Someone San Diego Should Know: Athenea Luciano


When a sixth-grade teacher asked students what they dreamed of becoming, most answered fireman and other jobs popular with children. Athenea Luciano answered her dream was to work in the White House.

Twenty-five years later, while working for the Department of Homeland Security, Athenea briefed U.S. senators on intelligence matters and visited the White House in her official capacity.

Athenea, now 46, was born and raised in Brawley. Her father was deported to Mexico when she was 3. He lived in Mexicali. Her mother lived in Brawley with Athenea and her younger brother.

Although the family would regularly visit in Mexicali, the separation continued for 25 years until her father’s death in 2004.

Her mother picked fruits and vegetables in Imperial County. Athenea remembers her mother being “exhausted, wearing worn down shoes and heavily soiled clothes from working the fields.”

The family did not have much income. Athenea, her mother, younger brother and four aunts and uncles lived in a two-bedroom agricultural worker housing unit and made do with the little they could afford.

“Life was hard,” Athenea recalls.

Nevertheless, Athenea’s mother had high hopes for her, always encouraging a positive attitude. “Athenea”, she would say, “economically poor does not equal being poor in spirit.”

“Don’t feel sorry for yourself.”

“Keep going and you can become anything you want.”

After graduating high school in 1994, she entered community college, but could not continue following an auto accident that left her on an oxygen tank, with implanted metal plates, and confined to a wheelchair.

Athenea, who found strength in her mother’s tenacity, ultimately recovered and returned to a career path.

She had long wanted to better understand immigration processes that resulted in her family’s separation. So, in 2001, after passing an entrance exam and six months of training, she became a uniformed officer with the Department of Homeland Security assigned to the San Ysidro border crossing.

This is the same law enforcement agency that deported her father.

“I made sure to always treat people with dignity even when making arrests,” Athenea said.

Her positive attitude and work ethic were quickly noticed and she advanced.

In 2004, she successfully led a team that initiated a new border entry program and was promoted to Washington, D.C. She eventually earned a promotion to the department’s intelligence unit, where she received high-level security clearance and briefed top U.S. officials.

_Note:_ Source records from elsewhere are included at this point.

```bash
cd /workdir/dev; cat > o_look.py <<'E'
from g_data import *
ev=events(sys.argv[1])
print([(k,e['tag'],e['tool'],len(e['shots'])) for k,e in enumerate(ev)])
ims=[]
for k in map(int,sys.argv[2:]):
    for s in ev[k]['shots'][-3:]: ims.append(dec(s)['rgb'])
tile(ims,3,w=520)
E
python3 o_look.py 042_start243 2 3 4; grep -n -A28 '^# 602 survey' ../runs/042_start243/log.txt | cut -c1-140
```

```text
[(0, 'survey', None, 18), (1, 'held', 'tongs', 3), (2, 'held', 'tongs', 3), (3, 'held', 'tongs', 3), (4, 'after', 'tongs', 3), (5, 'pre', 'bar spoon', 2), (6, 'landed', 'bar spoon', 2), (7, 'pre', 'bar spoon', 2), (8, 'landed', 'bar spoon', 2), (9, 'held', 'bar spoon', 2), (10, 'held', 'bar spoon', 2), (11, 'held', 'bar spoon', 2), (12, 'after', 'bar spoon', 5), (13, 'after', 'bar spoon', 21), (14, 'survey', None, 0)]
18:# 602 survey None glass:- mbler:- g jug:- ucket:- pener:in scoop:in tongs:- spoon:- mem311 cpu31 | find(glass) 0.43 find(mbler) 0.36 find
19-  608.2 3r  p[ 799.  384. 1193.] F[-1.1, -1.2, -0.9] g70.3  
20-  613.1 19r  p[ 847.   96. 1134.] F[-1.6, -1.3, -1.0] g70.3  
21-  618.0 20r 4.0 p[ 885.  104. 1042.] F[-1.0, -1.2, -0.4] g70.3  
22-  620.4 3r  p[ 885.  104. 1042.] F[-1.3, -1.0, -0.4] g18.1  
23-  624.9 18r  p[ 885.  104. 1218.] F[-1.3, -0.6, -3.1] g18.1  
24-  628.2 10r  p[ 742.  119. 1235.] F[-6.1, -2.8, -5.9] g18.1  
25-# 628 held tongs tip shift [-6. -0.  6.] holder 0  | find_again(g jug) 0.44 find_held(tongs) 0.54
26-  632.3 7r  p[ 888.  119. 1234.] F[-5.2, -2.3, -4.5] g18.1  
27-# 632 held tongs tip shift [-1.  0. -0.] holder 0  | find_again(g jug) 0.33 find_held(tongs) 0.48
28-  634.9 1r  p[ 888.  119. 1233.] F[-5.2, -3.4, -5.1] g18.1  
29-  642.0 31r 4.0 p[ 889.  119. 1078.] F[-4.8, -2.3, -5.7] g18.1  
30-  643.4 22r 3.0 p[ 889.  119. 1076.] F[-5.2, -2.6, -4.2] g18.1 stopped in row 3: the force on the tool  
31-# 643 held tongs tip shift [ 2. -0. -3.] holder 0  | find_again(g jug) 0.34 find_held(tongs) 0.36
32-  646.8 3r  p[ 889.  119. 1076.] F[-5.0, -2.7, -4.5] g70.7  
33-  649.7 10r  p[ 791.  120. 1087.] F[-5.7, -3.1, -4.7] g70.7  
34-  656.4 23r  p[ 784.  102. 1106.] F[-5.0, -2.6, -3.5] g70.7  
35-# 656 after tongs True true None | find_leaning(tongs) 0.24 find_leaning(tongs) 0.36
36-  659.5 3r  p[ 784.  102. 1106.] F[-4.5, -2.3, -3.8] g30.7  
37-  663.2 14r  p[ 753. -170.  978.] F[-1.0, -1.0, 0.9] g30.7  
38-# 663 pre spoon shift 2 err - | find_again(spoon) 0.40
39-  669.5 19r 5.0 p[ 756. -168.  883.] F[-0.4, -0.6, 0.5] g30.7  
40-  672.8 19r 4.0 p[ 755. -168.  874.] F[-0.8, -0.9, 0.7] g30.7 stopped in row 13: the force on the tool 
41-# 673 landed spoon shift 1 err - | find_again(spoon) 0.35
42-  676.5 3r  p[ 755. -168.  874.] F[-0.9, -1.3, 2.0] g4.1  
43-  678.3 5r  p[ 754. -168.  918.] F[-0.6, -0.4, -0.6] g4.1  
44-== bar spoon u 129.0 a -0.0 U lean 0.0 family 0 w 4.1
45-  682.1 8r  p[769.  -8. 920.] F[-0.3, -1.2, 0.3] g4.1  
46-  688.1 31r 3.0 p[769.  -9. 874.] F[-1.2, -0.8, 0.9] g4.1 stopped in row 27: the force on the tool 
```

Her career trajectory was soaring by 2013 when Athenea represented the U.S in a six-month, four-nation intelligence project helping Peru’s government. For her work she was awarded the Peruvian Customs Medal of Honor.

However, the following year her career trajectory abruptly ended.

While in Texas opening intelligence offices, Athenea worked several feet from chain-link pens used to hold children of undocumented immigrants.

This greatly disturbed her and she resigned.

Athenea married fellow officer Felix Luciano and the couple relocated to San Diego where they began new career paths.

Today, she owns “Immigration Solutions USA,” which helps people with immigration and citizenship processes. Awarded “Businesswoman of the Year” by the San Diego Hispanic Chamber of Commerce, she has been a frequent guest speaker and active in helping the immigrant community.

She joined Rotary, a service organization with programs that help disadvantaged communities similar to where she grew up. She became president and co-president of two Rotary clubs, as well as assistant governor representing 3,000 San Diego Rotarians.

Although Athenea eventually earned a two-year community college degree and paralegal degree, she never attended a four-year college.

“You do not need a four-year college degree to be successful in life,” Athenea said. “Character, tenacity and fearlessness, coupled with sound experience, can teach you how to navigate challenges.”

As for her current dream, she wants to practice law without attending law school. She plans to complete a rarely used and difficult process that will enable her to obtain a law license by 2024.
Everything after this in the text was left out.